How can Paul say such a thing? Is he delusional? Is he denying reality?

No, not at all. Paul can be confident about the transition from this life into eternity because of the reality of our Lord Jesus Christ’s own resurrection on Easter Sunday morning. That event transformed the original band of the Lord’s disciples from wayward, unreliable followers into champions of the truth of God’s power to create, and – in the case of our Lord’s resurrection – to recreate. Yes, this is a power even over life and death itself.

In the Old Testament, this is Job’s hope, as he confidently says that he knows that his redeemer lives, and that he will – in his flesh – see God. (I am reminded of the wonderful aria from Handel’s “Messiah” which makes use of this text.)

We would do well to look at today’s Gospel text.

There, Jesus is confronted by a group of Sadducees[2], who put a wildly unlikely tale before the Lord. They put forth a situation in which a woman was married, but whose husband died without producing any children. Then, these priests tell the Lord that the woman passed from brother to brother, each one marrying the woman, but there are no children from any of these subsequent marriages (all six!), either.[3]

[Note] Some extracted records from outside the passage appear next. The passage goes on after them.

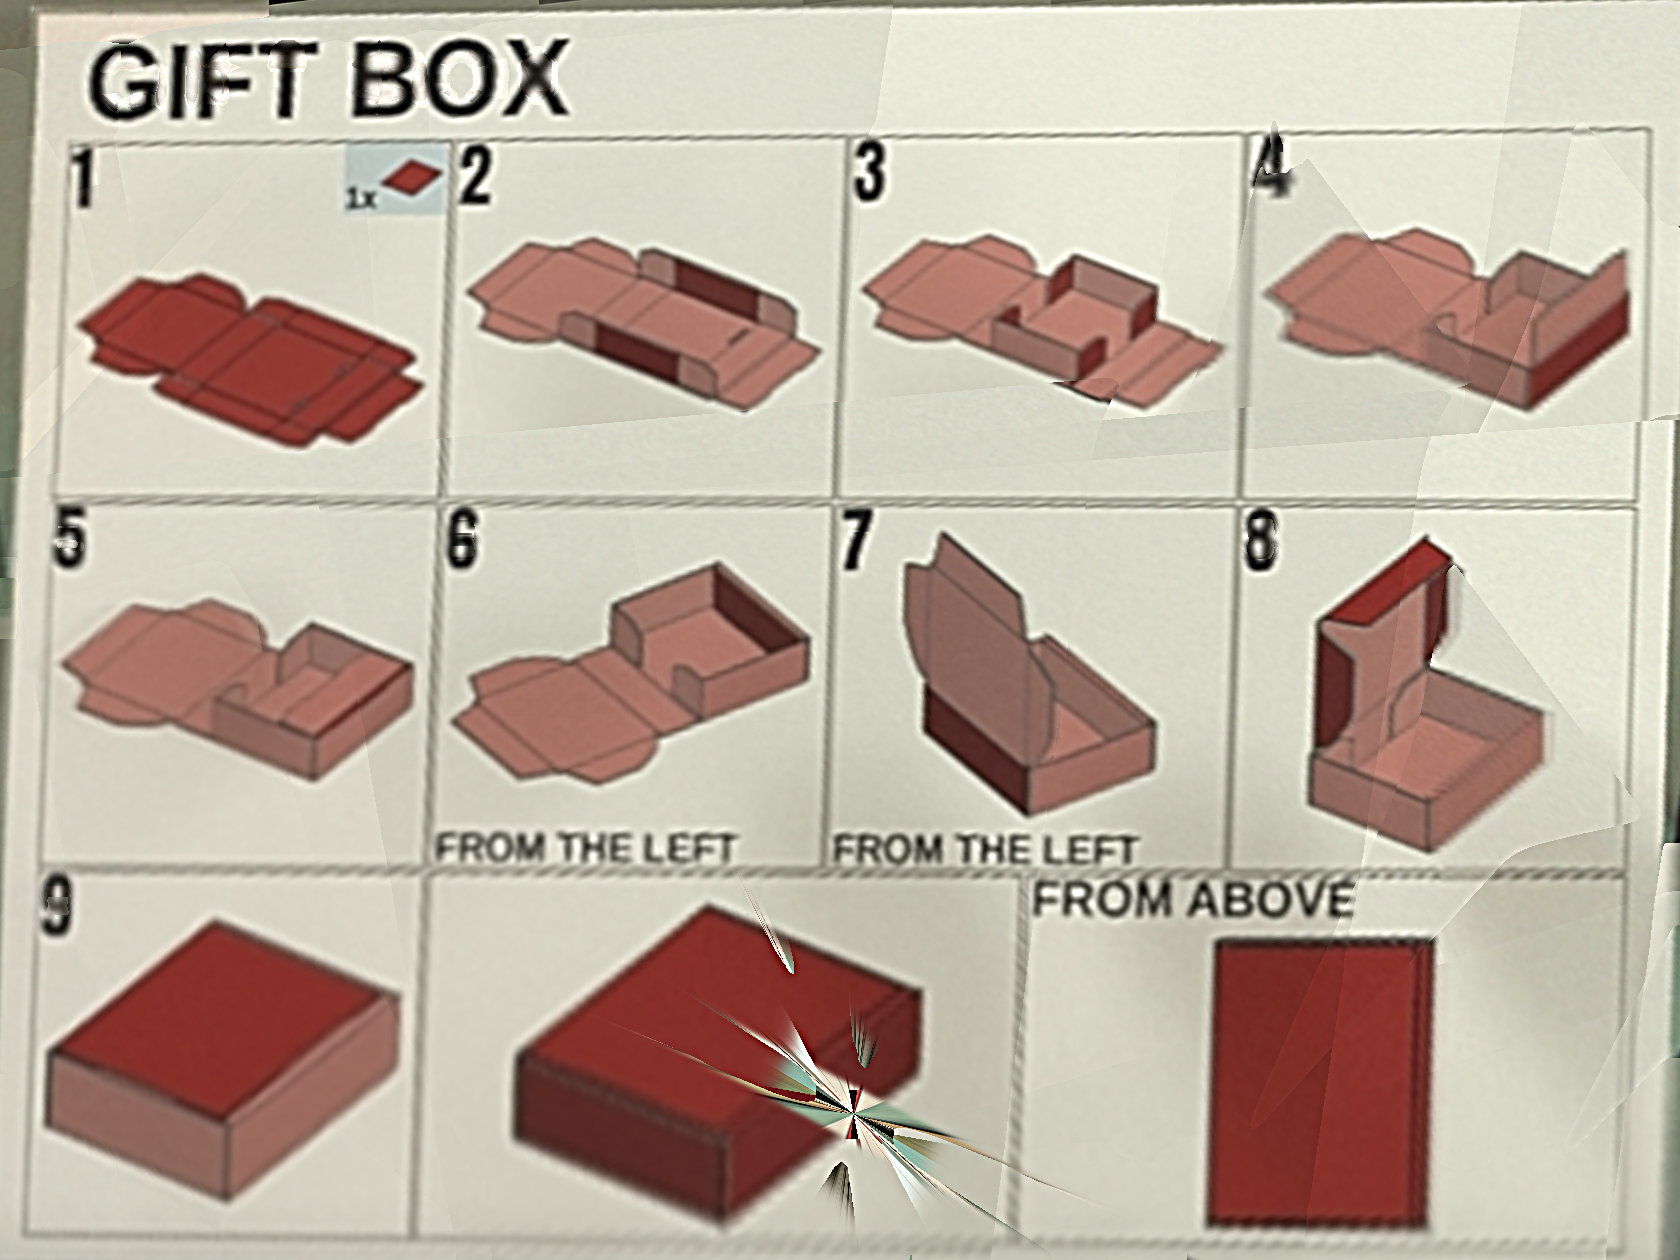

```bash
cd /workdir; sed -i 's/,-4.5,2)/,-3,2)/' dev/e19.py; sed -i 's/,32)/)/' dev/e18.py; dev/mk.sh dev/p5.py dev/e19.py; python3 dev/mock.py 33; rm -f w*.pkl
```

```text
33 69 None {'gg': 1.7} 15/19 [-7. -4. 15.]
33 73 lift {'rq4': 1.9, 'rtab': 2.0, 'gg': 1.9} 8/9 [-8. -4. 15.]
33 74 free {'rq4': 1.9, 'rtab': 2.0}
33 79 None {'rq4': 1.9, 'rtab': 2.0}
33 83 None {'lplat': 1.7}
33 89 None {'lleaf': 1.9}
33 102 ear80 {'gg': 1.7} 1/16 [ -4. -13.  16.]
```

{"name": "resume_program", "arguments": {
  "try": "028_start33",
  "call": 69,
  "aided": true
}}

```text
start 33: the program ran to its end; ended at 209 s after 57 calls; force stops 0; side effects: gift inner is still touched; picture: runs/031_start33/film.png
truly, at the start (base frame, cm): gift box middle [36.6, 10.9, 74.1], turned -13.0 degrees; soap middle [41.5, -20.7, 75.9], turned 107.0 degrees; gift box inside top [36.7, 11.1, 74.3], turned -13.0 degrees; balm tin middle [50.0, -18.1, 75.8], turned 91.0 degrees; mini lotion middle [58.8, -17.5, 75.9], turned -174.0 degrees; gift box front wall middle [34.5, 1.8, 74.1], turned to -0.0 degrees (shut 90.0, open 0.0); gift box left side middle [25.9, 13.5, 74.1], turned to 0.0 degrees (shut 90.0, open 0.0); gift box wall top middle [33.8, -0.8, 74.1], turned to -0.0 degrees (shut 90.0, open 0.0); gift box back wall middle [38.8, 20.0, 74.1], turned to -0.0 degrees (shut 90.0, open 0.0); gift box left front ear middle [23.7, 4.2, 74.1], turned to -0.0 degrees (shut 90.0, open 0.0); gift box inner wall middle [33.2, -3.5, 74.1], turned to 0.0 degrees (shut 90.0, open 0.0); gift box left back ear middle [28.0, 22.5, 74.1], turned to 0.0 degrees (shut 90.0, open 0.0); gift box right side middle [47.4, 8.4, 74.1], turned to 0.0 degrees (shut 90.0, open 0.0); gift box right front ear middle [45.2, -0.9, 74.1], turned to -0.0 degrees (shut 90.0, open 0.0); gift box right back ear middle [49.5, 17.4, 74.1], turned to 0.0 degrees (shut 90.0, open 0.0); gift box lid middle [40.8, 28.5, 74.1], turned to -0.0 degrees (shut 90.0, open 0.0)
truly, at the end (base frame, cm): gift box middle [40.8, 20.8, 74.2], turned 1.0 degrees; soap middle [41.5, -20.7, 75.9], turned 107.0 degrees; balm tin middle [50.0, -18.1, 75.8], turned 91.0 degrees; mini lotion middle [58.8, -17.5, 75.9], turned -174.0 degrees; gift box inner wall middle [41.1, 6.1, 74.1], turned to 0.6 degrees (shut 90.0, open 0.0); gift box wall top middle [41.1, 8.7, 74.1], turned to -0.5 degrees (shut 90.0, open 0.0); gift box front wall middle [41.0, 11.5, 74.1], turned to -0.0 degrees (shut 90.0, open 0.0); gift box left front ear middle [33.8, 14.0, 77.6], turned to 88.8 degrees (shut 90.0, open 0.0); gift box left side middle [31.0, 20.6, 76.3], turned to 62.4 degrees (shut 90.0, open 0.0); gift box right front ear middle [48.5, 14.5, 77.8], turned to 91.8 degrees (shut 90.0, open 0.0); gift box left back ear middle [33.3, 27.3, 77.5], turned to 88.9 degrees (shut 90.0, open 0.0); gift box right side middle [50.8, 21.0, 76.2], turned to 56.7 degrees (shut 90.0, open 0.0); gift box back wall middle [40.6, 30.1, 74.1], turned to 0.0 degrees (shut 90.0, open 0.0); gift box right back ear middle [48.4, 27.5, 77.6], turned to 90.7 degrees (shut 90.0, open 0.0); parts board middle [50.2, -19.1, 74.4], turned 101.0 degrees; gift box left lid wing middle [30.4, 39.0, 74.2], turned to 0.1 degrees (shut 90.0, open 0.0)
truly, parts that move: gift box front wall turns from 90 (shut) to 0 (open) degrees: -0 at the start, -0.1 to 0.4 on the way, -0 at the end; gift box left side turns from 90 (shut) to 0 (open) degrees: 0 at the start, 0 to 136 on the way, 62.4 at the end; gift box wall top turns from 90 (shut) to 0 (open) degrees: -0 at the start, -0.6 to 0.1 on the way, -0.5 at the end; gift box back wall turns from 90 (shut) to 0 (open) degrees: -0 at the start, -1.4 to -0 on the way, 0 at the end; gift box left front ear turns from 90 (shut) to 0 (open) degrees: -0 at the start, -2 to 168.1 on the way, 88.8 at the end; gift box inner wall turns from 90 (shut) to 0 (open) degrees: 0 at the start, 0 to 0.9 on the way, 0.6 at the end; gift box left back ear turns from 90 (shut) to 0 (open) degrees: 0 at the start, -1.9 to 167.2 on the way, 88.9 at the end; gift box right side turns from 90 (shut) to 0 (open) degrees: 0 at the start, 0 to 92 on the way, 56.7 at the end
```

Jesus cuts through their argument. Marriage in that day and time had as its primary goal the begetting of children. (Recall that child mortality was very high in those days.) Children were, in that society, ones “retirement plan” once life became too difficult to allow a person to work.

But Jesus tells these Sadducees that, once people have entered into eternity and into the resurrected life, they will never die (so there is no need for offspring).

In the fulness of time, Jesus will affirm the reality of life after death, in a resurrected state, in God’s presence.[4] His own coming to life again affirms God’s power over all things, including death.

So, if we are to live after death, this time in God’s presence directly, what does heaven really look like?

Is it like the new book we referred to at the beginning of this sermon, with detailed descriptions of heaven’s appearance and so forth?

Well, maybe.

But, perhaps the more prudent course for us to take is not to obsess over the details of what heaven will be like, for surely, Holy Scripture’s descriptions could well be figurative, and not literal, ones.

So, perhaps we can rest securely in two great realities: 1.  We become inheritors of God’s eternal love when we come to faith in God the Father through God the Son, Jesus Christ. By whatever means we come to that relationship (and, I think it’s important to say that the New Testament describes a number of different paths of coming to faith), it is the receiving of God’s great and good gift of God’s love and God’s eternal embrace that guarantees our future with God once this life is over; and 2. God’s got a plan, and that plan will be glorious, perhaps much more wonderful than we can imagine this side of heaven.

So then, the details of the future take a back seat to the essential truth of God’s ability to keep us in His love and embrace, both now and into eternity.

Thanks be to God!

AMEN.



[1]   See I Corinthians 15: 54b, 55.

[2]   The Sadducees we a priestly caste. Notice that Luke reminds us that the Sadducees denied the reality of the resurrection.

[3]   This is a process that is outlined in the Law of Moses (Torah), called Levirite Marriage, because the name (levirate) refers to “brother-in-Law”. See Deuteronomy 25: 5–10.

[4]   May I encourage you to read the entire fifteenth chapter of First Corinthians? It will lift your spirits.